Lew Flapp was taken back to New York State, to stand trial for the robbery of Aaron Fairchild's shop, but through the influence of his family and some rich friends he was let out on bail. When the time for his trial arrived he was missing.
"He is going to be as bad as Dan Baxter some day," said Sam.
"Perhaps; but he is more of a coward than Baxter," answered Dick.
"Wonder where Baxter disappeared to?" came from Tom.
"We'll find out some time," said Sam; and he was right. They soon met their old enemy again, and what Baxter did to bring them trouble will be told in the next volume of this series, to be entitled "The Rover Boys on the Plains; or, The Mystery of Red Rock Ranch." In this work we shall meet many of our old friends again and learn what they did towards solving a most unusual secret.

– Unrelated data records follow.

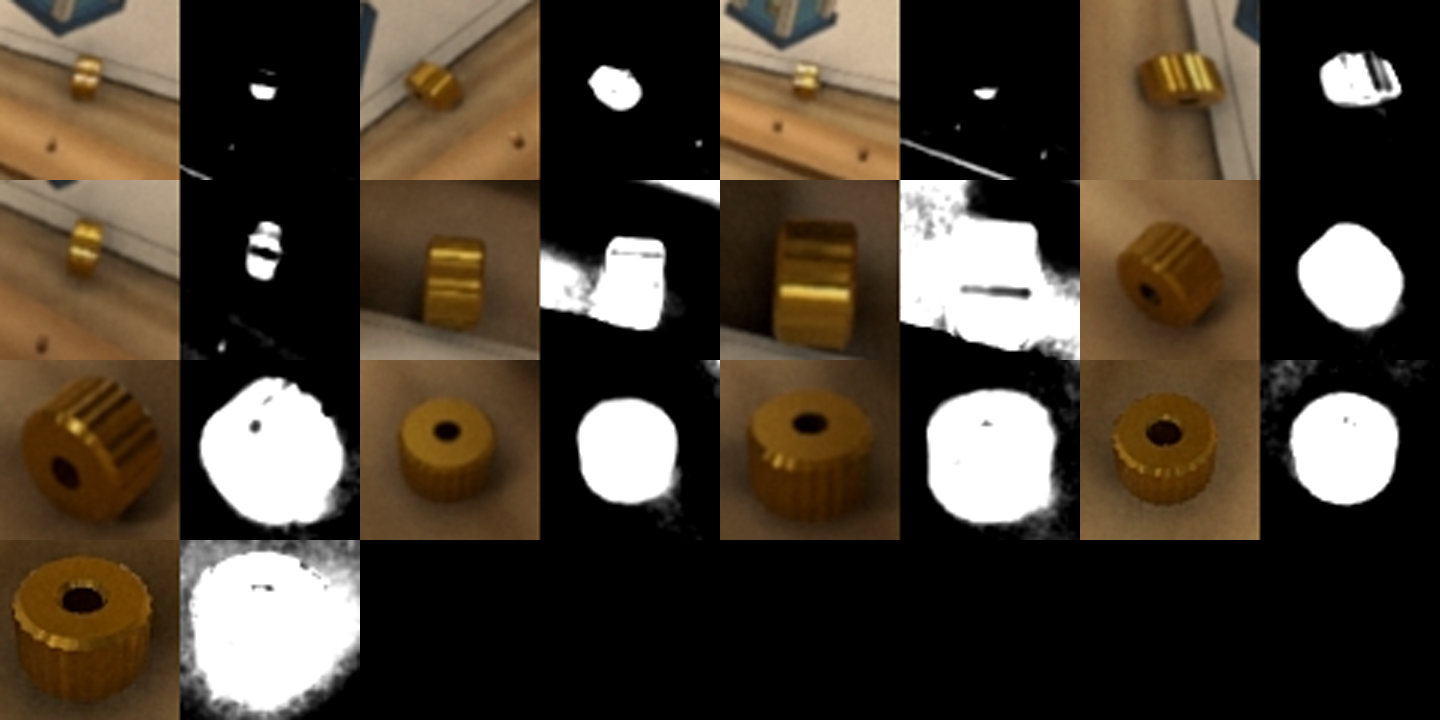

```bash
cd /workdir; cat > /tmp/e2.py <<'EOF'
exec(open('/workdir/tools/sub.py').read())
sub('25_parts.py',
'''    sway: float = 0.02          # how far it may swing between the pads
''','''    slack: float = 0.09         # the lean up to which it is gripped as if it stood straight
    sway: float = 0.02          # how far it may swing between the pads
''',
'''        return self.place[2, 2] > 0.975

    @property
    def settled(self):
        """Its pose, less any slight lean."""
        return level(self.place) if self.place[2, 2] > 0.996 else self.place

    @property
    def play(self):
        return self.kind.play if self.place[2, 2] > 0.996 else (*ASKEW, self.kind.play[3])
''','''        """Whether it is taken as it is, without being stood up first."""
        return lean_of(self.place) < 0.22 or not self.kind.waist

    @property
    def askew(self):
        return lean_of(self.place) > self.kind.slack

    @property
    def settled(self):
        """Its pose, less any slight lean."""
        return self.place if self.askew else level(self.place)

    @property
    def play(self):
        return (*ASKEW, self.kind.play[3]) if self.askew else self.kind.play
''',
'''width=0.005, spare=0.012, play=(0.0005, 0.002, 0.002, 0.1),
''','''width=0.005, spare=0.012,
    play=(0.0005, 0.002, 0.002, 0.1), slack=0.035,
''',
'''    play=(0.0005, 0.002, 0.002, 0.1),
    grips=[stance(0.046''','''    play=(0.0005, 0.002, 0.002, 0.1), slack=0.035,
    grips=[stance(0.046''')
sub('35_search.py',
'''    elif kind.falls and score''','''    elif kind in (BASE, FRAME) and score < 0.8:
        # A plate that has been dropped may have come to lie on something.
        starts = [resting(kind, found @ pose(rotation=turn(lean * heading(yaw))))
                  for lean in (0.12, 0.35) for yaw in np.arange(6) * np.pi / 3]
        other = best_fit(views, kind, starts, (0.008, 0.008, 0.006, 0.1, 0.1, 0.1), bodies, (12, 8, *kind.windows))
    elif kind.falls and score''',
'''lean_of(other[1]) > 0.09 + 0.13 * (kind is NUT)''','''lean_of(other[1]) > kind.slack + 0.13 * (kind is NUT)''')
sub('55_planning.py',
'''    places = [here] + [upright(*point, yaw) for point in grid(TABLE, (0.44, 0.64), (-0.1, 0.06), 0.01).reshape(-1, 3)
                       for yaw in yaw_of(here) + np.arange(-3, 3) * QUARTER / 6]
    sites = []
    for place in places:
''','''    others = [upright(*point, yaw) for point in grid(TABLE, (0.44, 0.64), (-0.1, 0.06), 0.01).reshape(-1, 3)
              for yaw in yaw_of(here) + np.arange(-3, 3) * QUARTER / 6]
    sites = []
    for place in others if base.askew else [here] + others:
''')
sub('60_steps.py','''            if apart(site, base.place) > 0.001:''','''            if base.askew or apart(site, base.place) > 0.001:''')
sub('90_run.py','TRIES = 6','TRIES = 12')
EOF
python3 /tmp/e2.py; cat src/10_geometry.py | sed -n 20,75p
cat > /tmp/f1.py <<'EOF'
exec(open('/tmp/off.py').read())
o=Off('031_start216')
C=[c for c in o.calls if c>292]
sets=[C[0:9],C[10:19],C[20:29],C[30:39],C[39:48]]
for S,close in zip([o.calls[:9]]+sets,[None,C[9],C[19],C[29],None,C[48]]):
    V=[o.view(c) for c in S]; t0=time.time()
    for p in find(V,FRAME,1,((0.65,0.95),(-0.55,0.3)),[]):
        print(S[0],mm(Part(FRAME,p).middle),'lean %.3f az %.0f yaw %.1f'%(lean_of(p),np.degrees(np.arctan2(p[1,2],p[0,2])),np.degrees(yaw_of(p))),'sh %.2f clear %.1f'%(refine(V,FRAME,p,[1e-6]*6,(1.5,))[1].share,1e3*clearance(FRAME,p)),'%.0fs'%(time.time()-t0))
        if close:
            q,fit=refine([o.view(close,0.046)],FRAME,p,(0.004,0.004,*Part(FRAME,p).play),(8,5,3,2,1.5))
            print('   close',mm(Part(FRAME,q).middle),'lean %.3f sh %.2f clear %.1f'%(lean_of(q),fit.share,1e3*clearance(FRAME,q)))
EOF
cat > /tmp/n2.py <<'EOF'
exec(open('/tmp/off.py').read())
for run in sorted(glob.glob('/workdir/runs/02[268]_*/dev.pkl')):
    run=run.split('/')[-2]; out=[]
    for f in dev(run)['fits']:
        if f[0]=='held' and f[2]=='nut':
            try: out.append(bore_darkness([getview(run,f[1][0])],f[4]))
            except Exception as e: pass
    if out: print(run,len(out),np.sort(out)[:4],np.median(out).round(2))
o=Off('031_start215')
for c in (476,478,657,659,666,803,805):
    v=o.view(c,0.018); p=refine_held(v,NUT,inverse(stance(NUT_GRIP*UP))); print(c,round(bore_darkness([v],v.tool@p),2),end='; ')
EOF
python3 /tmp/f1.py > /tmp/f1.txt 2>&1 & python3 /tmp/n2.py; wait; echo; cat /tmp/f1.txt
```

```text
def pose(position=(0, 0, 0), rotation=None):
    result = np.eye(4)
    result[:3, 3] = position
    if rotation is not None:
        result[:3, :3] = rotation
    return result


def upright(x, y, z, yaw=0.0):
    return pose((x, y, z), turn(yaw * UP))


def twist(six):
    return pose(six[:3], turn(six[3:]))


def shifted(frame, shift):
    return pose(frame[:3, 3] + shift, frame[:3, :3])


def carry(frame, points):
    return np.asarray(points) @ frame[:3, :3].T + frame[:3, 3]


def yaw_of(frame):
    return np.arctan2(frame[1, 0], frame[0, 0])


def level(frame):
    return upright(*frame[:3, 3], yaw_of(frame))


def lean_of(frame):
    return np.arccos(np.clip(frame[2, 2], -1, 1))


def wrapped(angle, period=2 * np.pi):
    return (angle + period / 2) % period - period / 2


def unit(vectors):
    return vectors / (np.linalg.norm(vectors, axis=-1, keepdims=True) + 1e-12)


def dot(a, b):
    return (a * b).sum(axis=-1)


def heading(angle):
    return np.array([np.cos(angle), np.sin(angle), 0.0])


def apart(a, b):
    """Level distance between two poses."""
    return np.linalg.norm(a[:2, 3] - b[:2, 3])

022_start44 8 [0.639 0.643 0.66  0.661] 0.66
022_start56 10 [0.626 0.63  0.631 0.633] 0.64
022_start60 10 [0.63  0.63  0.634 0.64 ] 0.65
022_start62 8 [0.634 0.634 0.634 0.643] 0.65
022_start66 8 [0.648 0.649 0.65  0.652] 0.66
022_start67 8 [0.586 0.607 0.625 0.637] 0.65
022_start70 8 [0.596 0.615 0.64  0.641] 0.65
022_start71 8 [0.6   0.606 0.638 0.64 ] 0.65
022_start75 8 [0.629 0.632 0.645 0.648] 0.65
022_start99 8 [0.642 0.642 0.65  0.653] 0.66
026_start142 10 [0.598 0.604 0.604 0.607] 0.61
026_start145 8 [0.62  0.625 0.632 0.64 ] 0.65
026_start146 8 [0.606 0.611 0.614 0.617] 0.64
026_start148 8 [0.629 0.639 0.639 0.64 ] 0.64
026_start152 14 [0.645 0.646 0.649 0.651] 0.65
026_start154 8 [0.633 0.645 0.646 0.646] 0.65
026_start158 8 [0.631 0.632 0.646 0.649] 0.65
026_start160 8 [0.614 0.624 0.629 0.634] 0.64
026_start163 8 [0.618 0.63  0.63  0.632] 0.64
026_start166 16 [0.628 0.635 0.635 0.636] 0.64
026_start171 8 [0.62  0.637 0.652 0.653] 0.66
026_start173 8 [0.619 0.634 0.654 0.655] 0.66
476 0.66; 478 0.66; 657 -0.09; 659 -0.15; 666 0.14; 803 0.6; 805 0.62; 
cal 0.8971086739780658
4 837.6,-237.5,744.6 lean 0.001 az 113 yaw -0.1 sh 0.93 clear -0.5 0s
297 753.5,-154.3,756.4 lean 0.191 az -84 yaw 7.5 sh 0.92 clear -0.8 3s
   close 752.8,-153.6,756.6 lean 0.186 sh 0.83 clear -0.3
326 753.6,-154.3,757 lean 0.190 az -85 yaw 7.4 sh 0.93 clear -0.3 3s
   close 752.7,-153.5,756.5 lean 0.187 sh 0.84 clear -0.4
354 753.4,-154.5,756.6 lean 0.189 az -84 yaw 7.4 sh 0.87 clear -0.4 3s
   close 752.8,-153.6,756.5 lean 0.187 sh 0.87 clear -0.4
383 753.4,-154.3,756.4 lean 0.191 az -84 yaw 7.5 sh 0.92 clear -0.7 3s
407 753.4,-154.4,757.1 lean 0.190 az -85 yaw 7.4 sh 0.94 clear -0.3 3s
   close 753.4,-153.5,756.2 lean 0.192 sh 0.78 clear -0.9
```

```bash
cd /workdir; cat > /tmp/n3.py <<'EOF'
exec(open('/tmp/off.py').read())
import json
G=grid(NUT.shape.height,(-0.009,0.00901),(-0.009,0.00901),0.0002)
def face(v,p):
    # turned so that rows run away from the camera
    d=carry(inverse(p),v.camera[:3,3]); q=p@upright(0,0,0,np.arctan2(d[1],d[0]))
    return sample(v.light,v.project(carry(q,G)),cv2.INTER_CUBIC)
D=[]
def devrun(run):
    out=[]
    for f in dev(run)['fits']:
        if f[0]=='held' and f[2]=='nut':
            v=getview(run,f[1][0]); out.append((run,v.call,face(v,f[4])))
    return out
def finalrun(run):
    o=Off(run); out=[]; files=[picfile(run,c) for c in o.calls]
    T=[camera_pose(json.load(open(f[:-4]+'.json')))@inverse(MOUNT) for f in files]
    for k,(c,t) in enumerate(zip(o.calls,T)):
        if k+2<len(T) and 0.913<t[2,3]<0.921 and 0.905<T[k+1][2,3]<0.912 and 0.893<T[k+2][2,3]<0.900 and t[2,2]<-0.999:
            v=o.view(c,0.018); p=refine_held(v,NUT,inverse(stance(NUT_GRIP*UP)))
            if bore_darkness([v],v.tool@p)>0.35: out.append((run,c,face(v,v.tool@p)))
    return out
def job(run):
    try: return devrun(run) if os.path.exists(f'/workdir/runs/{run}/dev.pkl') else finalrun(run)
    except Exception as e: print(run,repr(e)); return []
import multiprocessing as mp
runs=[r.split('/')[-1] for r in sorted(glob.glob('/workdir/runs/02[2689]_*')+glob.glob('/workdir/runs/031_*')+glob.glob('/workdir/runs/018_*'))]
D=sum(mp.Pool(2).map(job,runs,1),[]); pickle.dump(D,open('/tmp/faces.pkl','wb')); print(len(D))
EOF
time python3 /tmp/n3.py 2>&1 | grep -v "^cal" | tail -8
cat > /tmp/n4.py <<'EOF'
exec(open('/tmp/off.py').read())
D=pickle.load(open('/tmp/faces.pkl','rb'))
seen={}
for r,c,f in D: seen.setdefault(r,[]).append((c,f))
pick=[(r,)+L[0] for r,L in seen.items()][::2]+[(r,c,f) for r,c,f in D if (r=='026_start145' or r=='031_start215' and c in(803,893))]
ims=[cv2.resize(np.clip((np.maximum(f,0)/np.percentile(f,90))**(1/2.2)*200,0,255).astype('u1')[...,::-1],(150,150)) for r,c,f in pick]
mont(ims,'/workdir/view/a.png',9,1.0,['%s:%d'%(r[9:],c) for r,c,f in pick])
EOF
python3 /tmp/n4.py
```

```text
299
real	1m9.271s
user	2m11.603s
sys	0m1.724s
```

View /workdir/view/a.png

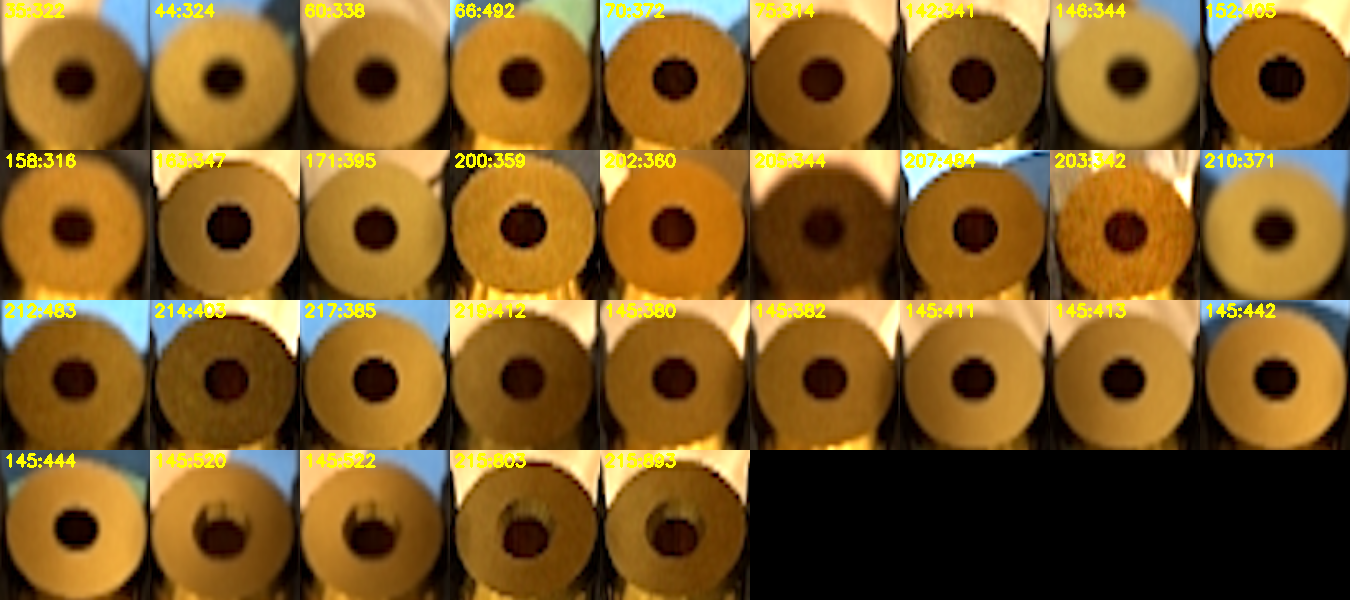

Two days after the missing houseboat was found there was a re-union on board in which all of our friends took part. There was a grand dinner, served in Aleck Pop's best style, and in the evening the craft was trimmed up with Japanese lanterns from end to end, and a professional orchestra of three pieces was engaged by the Rovers to furnish music for the occasion. Mr. Livingstone and his family visited the houseboat, bringing several young folks with them. The girls and boys sang, danced, and played games, while the older folks looked on. Songbird Powell recited several original poems, Fred Garrison made a really comic speech, and Hans Mueller convulsed everybody by his good nature and his funny way of talking.
"I never felt so light-hearted in my life!" said Tom, after the celebration had come to an end.
"We owe you and the others a great deal," said Mrs. Laning.
"Yes, and I shall not forget it," put in Mrs. Stanhope. "All of you are regular heroes!"
"Heroes? Pooh!" sniffed Tom. "Nothing of the sort. We are just wide-awake American boys."
And they are wide-awake; aren't they, kind reader?